I think too much emphasis on imaginary people could be a problem, sure, but too little attempt to imagine how it feels to be someone not-me, to get out of my own upbringing and situation and likes and dislikes and education and tolerances, can make it really hard to relate to anyone. Empathy helps life go on, and in many many jobs, a lack of it means you can’t do you work.
Obviously, I could stand to improve this facility even more–to have known earlier in the semester that the kids wouldn’t automatically see the links and extensions from my lessons, that I would have to *tell* them that I wasn’t trying to train them to be writers but rather to train them to be people who could see a story from any angle, and find a story anywhere.
Someone complimented me recently on a story recently, and I said I greatly appreciated the compliment (I did!) because the piece had been very very hard to work on.
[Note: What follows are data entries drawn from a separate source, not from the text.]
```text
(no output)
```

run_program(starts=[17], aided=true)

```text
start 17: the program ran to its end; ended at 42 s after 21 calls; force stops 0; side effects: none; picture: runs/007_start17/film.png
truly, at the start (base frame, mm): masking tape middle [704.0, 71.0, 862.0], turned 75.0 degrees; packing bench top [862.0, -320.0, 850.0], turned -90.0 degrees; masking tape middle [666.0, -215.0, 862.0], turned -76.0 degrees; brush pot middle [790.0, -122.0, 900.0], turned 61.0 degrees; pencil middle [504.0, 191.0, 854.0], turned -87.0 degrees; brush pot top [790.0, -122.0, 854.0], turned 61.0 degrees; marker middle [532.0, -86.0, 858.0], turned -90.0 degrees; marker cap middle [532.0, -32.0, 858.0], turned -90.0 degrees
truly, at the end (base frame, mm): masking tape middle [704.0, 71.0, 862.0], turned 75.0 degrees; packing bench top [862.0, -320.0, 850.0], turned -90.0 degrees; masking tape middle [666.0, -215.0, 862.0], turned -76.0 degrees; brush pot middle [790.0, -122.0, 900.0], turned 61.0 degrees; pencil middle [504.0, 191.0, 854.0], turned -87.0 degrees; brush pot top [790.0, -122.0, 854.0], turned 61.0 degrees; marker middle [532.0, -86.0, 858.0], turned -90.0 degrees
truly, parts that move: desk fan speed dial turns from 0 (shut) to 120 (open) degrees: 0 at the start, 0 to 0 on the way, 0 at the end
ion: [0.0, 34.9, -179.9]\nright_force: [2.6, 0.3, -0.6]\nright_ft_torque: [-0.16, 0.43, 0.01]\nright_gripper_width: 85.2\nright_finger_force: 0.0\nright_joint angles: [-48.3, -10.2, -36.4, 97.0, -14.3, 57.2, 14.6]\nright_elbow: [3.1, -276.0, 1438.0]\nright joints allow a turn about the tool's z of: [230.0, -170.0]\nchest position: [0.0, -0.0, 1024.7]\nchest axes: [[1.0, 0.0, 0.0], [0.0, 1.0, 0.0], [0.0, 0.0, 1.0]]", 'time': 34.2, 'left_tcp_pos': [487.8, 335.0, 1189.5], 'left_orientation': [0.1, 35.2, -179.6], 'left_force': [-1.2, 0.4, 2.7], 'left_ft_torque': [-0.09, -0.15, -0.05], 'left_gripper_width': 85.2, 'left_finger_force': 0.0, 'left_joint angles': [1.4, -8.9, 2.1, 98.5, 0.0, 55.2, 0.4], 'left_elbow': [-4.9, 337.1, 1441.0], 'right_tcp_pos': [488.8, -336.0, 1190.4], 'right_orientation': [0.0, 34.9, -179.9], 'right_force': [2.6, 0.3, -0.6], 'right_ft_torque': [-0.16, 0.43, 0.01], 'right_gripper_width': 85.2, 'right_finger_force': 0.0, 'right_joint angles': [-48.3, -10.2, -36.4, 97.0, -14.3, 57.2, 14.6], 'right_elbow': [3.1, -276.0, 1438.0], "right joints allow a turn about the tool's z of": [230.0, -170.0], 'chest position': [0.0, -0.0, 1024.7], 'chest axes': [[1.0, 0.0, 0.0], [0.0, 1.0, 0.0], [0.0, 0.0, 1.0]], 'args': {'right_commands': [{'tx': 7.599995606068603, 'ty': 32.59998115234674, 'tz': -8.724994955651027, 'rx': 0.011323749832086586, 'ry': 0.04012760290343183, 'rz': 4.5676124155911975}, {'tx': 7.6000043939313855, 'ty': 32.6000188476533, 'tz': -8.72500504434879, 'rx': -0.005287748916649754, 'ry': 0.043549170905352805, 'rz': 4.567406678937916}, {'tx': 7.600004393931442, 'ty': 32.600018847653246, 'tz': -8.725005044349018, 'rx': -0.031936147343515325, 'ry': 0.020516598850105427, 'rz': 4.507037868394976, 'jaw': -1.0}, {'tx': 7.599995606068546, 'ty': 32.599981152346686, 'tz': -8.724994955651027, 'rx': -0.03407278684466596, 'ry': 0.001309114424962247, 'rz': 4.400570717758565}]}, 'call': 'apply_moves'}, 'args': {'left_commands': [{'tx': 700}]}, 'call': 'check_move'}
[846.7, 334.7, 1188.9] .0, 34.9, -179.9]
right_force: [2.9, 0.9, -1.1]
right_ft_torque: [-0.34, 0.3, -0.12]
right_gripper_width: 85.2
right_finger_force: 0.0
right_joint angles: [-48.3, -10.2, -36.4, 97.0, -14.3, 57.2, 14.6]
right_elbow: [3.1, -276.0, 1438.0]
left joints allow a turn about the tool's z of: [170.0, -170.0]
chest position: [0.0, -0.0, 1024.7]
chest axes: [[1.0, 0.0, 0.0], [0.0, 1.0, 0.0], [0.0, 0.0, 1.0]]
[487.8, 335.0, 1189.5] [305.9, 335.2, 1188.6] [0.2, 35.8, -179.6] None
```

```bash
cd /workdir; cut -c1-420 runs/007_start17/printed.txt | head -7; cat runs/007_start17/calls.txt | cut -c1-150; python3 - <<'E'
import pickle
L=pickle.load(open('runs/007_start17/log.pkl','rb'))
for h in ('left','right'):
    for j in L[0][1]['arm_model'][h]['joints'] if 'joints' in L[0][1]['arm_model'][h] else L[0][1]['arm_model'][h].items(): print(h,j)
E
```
He said of course, because it was so technically complex.
I was startled for a moment–I had meant that the emotions and events in the story were hard to deal with, and was about to say so, when I realized that we meant the same thing. There is only one way to express emotions, or anything else, in writing, and that is with words on a page, rhetorical devices, pacing and vocabulary, foreshadowing and description, all the skills I’ve been trying to teach the youngins. The story’s emotion doesn’t exist separate from my ability to tell it–just like so much of what doctors and teachers and advertisers tell us exists only in their words. So we’d better make it good.
I am really going to miss my smarty-pants students, though I doubt they’ll miss me. A kid I like, who has been really alienated lately, was staring at the wall when I described how the last class would be organized. I could have sworn he wasn’t listening at all, but when I asked if there were questions, he raised his hand and asked, “Did you say *cookies*?” I said yes, I plan to bake cookies for the last class, and he grinned.
I was pleased, not only because he’d was pleased, but because if he’d caught the word “cookies” buried in all that other stuff, he might have actually *heard* some of the other stuff. But I don’t know–in truth, I have no idea what he was thinking.